施設内で暴力事件が起こったら「緊急安全委員会」を開催。児童への対応には4つのレヴェルがある。1.厳重注意 2.別室移動 3.恕堂相談所への一時保護 4.退所。退所というのは脅しで使ってはならないが、最悪の場合にどういう処置がなされるかを知らされていることはむしろ入所児童の権利の筈

2011-11-19 17:00:03
阿世賀浩一郎@若き臨床家のために @kasega1960

暴力常習犯の児童が、例えば一ヶ月暴力を振るわずに過ごせたら、表彰等を行いきちんと職員一同「よってたかって褒める」。その子に何らかの長所があればそれをどうしたら伸ばせるかを一緒に考え、例えばその子がテストで良い点をとったとかスポーツで活躍したなどもみんなの前で褒める。

2011-11-19 17:04:36
阿世賀浩一郎@若き臨床家のために @kasega1960

強い年長児童の能力が収まってくると、それまでおとなしくしていた年少組が伸び伸びと「はじける」現象が起こる。場合によっては年長者の方に粗暴な振る舞いをとったり暴力を振るうなどいう逆転現象も生じる、そうした中で年長組は我慢を重ねていることがある。こうした現象にも目を行き届かせす必要。

2011-11-19 17:09:01
阿世賀浩一郎@若き臨床家のために @kasega1960

・・・・などと、敢えて本を丁寧に読み返すのではなく、思い出す範囲で、田嶌先生提唱の、児童福祉施設内暴力への「安全委員会方式」についてツイートしてます。

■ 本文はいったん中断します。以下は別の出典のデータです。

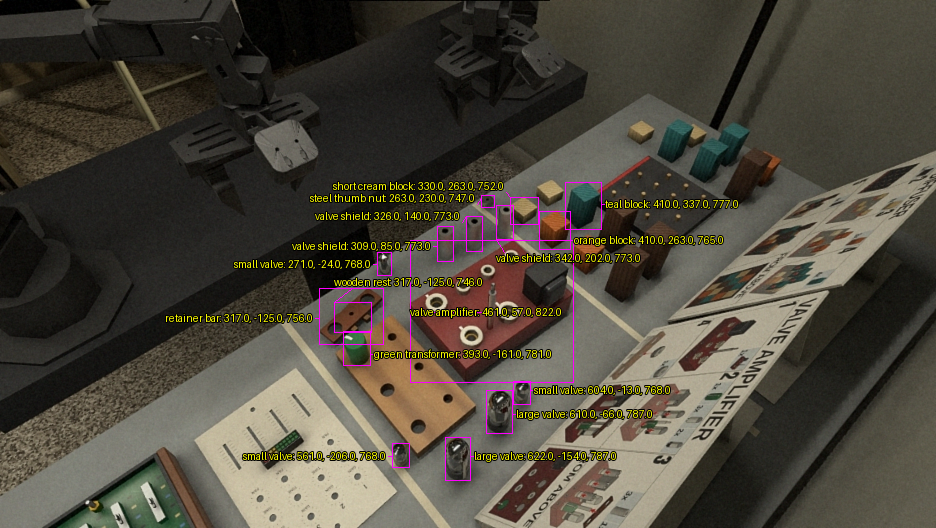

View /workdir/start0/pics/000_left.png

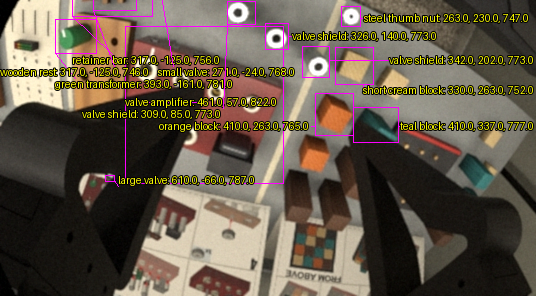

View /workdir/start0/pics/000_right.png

備忘録的であり、改めて整理したり読み返してまとめたものをブログに上げなおす予定です。とりあえず一区切り。

2011-11-19 17:13:04
阿世賀浩一郎@若き臨床家のために @kasega1960

田嶌先生の児童施設内暴力についての本を読んでいて感じるのは、戦後の社会における教育や人間関係で欠けていた何かを思い出させてくれる点。私は復古主義的ユートピアニズム大嫌いでゆとり教育の弊害などと安易にいいだすのも嫌い。強権的な管理主義教育も今更復活して意味ないと思うし、(続)

2011-11-19 17:27:41
阿世賀浩一郎@若き臨床家のために @kasega1960

(続)「地域共同体の再生」などというのもお題目的絵空事だと思う。しかし、ひとりひとりのことを思いやった上で、叱るところは叱り、ほめるところはほめるという当たり前のことが、いろんな次元で、集団や組織に欠落しているのは確かと思う。そういうの、「自己責任」の名の下の「ネグレクト」かと。

2011-11-19 17:32:31
阿世賀浩一郎@若き臨床家のために @kasega1960

今ふうの「やさしい」社会(土井 隆義線性的な意味での「友達地獄」社会)は、互いの空気を細やかに読み合っているけれども、実は個人としては「相互ネグレクト」が当たり前になっている社会ではないか?